“Then I shall give you proof.”

  He stepped back and held out his hand, silently asking her to take it. To trust him.

  Taking his hand was no big deal. There would be sparks, she knew that, but that’s it. Well, sparks and heat. But that wasn’t too terribly out of the range or normal.

  No, the thing she was afraid of, the thing that caused the little niggle of doubt at the back of her mind, that urged to run and run fast, was the possibility that she wasn’t insane. What if he could prove that she was a seer and a dreamer. That he and his realm did exist. That magic was real.

  Winnie thought that just might be scarier than being insane.

  Chapter 8

  “Still baking?” Winnie asked, walking into a kitchen that smelled of freshly-from-the-oven cupcakes.

  When her aunt turned, dusted off her hands, and said, “You know summer. The season of weddings,” without noticing the dark fae boy standing in the doorway, it was all Winnie could do not to blurt, Omigod, can you not see him?! Her aunt didn’t betray a glimmer of notice that anyone but the two of them were in the kitchen.

  It wasn’t incontrovertible proof, though. Winnie flicked Cathair a glance. Just because Maureen couldn’t see him, didn’t mean he was fae.
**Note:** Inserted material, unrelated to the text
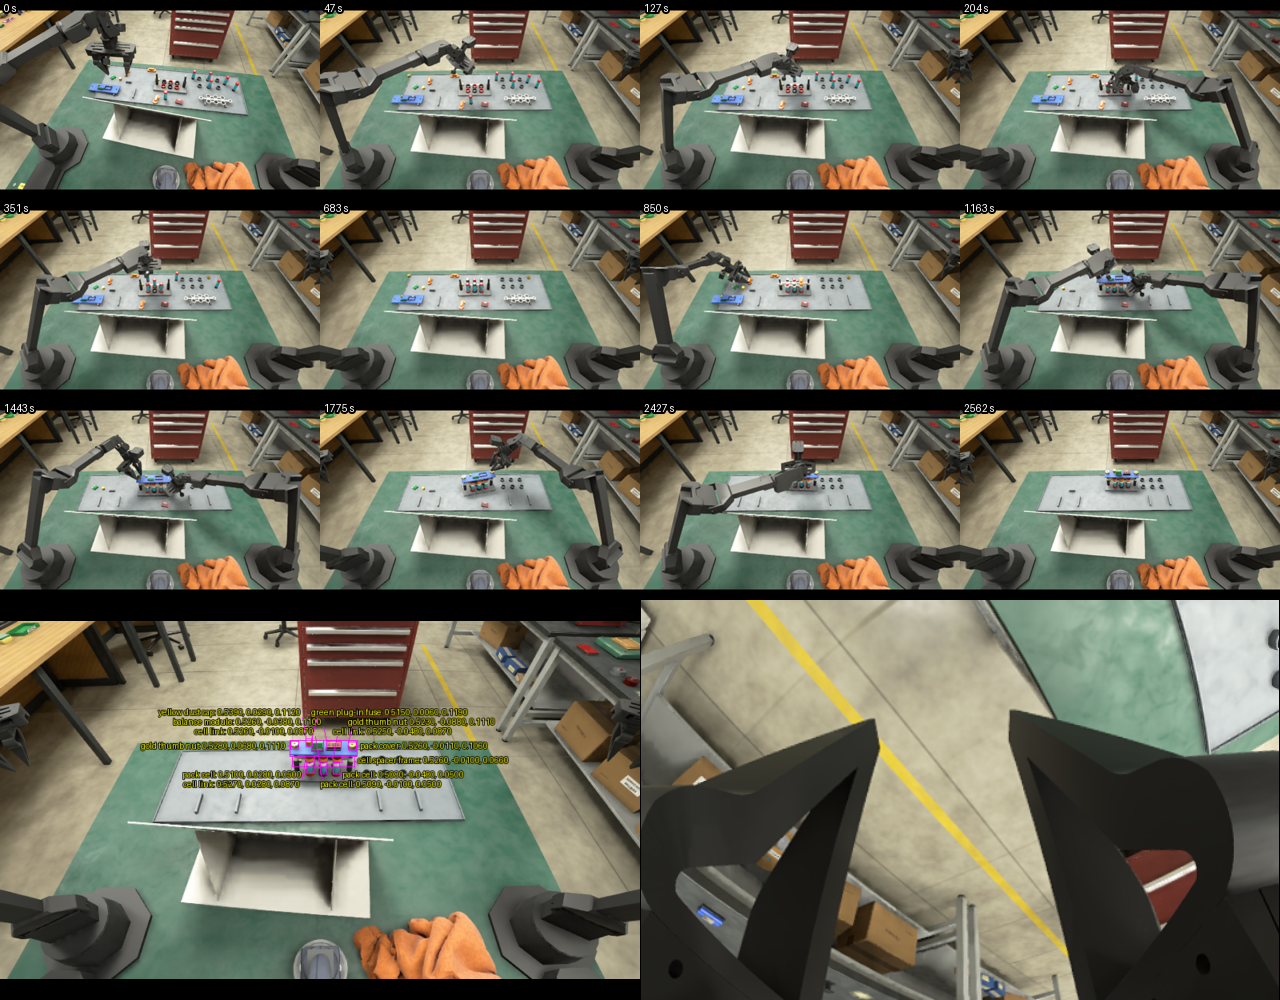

It could mean Winnie had an imaginary friend. Insanity was still on the table.

  He grinned.

  While Winnie tried not to stare, he crossed the kitchen to where the cupcakes sat cooling on a wire rack. Cathair studied them for a moment, then picked one up.

  “No,” she gasped, as he sent the cupcake flying across the room.

  “What on earth?” Maureen spun around. “Did you see that?”

  Winnie made a wide-eyed gesture at Cathair. “It must have been Nessa,” she explained, still shaking her head when Maureen turned back to face her.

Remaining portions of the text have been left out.